L’homme qui a mené Marseille à la Ligue des champions est rarement connu en dehors de la France et de la Belgique, mais sa magie tactique font de lui un personnage fascinant.

La première finale après le changement de nom de la première compétition de clubs d’Europe en Ligue des champions a eu lieu ce mardi, il y a 27 ans. C’était une vraie catastrophe. Marseille, qui avait battu le Milan 1-0 à Munich, avait disputé une finale encore plus sinistre deux ans plus tôt, en s’inclinant aux tirs au but face à l’Étoile Rouge de Belgrade en Coupe d’Europe. Ces deux exploits sans éclat expliquent en partie pourquoi le manager de Marseille de l’époque, Raymond Goethals, est rarement considéré comme un grand en dehors de la France et de sa Belgique natale, malgré une carrière extraordinaire de près de quatre décennies.

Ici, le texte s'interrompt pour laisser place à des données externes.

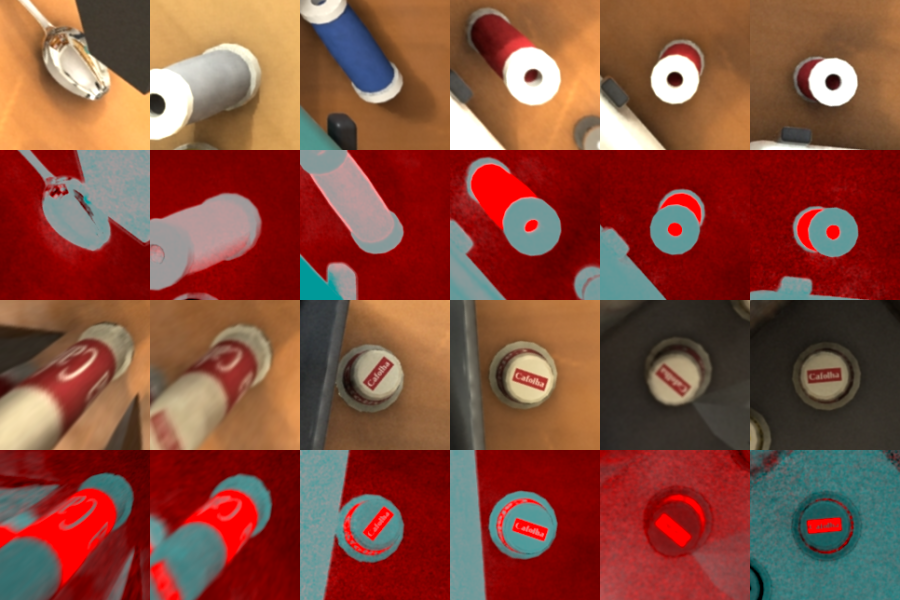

Mais il y a d’autres raisons. Il était un entraîneur habile et un personnage divertissant qui avait presque toujours une cigarette à la bouche, avec ses cheveux distinctifs visiblement teints en noir, tout en portant, la plupart des jours de match, un anorak bouffant que la superstition lui interdisait de laver. Les Goethals ont eu tendance à être éclipsés pendant son passage à l’Olympique de Marseille, par le propriétaire scandaleux du club, Bernard Tapie, qui avait racheté l’OM la même semaine de 1986 que Silvio Berlusconi avait pris le contrôle de Milan. Pendant des années, le football européen a été un champ de bataille entre deux égos colossaux cherchant une forme de validation qu’ils ne pouvaient obtenir par leurs conquêtes commerciales et politiques. Pour Tapie, qui se voyait aussi comme un acteur, faire de Marseille un champion d’Europe était “comme prendre le rôle de [Jack] Nicholson dans One Flew Over the Cuckoo’s Nest”.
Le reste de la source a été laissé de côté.